Tercer premio del V Concurso de Cuento Breve de la Feria del Libro de Punilla

   




 

Iba por la vida conjeturando, con su casi metro noventa de altura, la imaginación en vigilia y los ojos hundidos y cerrados. A punto tal llegaban sus divagues, que creía que el sistema nervioso central era una monarquía en la que la vista, dominante, tiránica, abusiva, supresora, detentaba el poder absoluto. El oído, el gusto y el tacto, por su parte, encarnaban una clase en decadencia, reducida, sometida, rebajada, que aunque aun podía disfrutar de la música, los manjares y las sedas, se encontraba constreñida, sin posibilidad de desarrollar sus potencialidades.
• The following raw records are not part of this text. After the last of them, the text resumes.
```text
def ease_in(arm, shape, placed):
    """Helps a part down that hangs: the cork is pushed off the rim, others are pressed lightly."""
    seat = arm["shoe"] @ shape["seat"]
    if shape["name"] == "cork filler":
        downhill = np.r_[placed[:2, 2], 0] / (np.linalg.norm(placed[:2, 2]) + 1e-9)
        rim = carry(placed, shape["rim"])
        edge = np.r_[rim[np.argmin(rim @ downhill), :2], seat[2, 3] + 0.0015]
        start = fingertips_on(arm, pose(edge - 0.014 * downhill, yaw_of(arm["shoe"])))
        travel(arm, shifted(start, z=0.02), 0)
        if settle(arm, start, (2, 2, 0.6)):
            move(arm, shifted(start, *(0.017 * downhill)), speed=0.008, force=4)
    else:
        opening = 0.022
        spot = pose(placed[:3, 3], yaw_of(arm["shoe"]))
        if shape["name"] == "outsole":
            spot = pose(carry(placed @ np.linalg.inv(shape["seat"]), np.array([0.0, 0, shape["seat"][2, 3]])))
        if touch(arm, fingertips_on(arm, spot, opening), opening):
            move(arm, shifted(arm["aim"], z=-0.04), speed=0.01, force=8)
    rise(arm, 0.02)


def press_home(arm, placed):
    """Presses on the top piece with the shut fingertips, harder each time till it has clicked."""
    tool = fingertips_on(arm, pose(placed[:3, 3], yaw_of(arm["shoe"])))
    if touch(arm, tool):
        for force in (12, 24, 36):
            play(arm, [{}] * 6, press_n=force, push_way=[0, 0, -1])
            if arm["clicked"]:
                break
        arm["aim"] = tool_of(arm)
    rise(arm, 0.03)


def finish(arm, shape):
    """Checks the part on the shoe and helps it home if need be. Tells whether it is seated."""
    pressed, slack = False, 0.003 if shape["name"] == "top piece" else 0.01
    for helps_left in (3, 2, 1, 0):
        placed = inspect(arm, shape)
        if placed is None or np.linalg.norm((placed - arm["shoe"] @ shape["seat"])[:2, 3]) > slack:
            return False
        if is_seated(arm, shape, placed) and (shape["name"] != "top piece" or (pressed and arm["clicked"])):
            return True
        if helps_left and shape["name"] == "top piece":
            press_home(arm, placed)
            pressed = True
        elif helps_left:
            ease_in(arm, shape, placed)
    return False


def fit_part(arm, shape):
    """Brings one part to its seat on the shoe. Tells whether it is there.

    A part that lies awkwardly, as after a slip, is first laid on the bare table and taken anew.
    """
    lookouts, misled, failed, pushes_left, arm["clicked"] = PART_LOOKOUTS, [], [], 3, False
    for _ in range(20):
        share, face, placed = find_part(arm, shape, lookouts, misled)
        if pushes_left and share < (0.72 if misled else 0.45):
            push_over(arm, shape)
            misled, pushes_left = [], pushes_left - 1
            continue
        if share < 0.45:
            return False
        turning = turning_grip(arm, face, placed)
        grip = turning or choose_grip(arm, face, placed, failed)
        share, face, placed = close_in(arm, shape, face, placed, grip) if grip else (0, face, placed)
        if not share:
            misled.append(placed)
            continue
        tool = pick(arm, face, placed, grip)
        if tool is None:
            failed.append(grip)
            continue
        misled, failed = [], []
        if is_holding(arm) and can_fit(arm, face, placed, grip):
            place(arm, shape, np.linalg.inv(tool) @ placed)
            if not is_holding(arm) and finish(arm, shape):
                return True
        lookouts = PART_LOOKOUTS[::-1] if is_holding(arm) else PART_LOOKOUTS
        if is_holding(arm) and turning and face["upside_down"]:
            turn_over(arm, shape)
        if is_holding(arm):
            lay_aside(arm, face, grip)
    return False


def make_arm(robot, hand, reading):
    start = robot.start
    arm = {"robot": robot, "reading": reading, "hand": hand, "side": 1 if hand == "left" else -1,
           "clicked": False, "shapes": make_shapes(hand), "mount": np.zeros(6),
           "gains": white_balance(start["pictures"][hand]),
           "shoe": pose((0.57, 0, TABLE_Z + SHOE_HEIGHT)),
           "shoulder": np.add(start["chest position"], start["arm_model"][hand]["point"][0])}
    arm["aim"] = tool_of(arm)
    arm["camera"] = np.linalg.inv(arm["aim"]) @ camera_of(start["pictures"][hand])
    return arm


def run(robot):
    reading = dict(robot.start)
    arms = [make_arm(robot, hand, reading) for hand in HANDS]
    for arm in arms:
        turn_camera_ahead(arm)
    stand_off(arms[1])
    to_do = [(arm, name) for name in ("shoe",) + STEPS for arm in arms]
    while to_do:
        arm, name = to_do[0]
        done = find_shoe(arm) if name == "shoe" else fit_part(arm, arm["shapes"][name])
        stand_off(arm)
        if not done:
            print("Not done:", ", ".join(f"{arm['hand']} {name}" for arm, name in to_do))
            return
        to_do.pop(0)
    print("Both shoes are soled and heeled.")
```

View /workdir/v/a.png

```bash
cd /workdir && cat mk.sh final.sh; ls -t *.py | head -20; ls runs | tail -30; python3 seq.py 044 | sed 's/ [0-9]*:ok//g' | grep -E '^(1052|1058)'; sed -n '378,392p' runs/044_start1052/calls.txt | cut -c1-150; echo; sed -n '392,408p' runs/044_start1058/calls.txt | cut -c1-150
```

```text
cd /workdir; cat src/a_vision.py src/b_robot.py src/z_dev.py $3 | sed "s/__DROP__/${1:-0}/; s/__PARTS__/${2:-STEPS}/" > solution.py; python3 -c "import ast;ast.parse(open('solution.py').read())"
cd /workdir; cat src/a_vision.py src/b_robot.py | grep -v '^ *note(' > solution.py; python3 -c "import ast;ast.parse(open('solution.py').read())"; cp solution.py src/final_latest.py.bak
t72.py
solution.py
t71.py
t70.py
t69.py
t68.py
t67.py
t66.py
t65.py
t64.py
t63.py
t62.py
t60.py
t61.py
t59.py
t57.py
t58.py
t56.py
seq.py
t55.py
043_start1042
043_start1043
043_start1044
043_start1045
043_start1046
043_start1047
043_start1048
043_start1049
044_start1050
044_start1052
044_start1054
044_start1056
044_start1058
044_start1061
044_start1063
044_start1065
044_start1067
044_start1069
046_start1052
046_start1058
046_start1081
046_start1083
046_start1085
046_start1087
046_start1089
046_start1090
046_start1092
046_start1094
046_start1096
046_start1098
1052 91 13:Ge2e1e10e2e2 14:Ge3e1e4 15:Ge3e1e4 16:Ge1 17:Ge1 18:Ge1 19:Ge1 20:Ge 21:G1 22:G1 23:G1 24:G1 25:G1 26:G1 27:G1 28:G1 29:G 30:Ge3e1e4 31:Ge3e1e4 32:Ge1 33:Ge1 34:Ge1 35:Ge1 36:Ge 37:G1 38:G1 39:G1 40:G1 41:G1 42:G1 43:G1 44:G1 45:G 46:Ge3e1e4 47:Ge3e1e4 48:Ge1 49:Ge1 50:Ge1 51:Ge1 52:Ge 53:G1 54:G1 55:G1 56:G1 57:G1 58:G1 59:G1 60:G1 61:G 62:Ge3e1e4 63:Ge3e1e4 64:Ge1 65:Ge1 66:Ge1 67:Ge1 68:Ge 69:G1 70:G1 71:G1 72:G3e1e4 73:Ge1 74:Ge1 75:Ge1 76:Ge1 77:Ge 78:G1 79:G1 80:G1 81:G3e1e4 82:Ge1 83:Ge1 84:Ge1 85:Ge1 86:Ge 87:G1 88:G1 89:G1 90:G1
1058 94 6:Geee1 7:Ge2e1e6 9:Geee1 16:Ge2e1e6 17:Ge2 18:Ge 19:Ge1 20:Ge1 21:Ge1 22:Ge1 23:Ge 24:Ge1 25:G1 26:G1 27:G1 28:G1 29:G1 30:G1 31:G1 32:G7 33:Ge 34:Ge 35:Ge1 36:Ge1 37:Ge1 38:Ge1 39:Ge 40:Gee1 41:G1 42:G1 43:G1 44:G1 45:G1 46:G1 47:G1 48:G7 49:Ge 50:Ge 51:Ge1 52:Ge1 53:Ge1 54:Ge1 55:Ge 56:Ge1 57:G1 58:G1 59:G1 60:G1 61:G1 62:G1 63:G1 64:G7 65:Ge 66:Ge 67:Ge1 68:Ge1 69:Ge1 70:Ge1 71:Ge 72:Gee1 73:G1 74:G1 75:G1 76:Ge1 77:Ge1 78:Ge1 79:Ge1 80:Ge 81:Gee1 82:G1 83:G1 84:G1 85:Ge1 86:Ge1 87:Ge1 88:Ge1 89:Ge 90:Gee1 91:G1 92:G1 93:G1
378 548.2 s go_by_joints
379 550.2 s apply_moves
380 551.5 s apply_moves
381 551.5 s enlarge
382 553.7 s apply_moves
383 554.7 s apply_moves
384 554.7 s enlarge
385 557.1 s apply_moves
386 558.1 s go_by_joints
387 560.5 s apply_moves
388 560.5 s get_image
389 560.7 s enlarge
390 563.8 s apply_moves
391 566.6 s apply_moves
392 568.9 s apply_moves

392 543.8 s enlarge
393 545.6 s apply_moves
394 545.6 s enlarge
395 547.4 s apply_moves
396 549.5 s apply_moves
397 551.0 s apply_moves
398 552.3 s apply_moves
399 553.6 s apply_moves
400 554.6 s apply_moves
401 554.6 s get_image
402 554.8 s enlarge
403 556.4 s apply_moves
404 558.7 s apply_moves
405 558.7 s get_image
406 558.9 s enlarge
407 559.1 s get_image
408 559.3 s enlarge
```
El olfato, en cambio, transitaba por la antesala de la extinción. Sólo el milagro de una flor le hacía olvidar brevemente las desdichas, como los miserables que encuentran su láudano en la borrachera del domingo. Tal vez en su caso, pensaba, los ojos hubieron de ser guillotinados por algún Robespierre, ante la chusma sedienta de venganza, libertad, igualdad y fraternidad, dando paso a un nuevo orden, tras lo cual el resto de los sentidos adquirieron un nivel de perfeccionamiento insospechado.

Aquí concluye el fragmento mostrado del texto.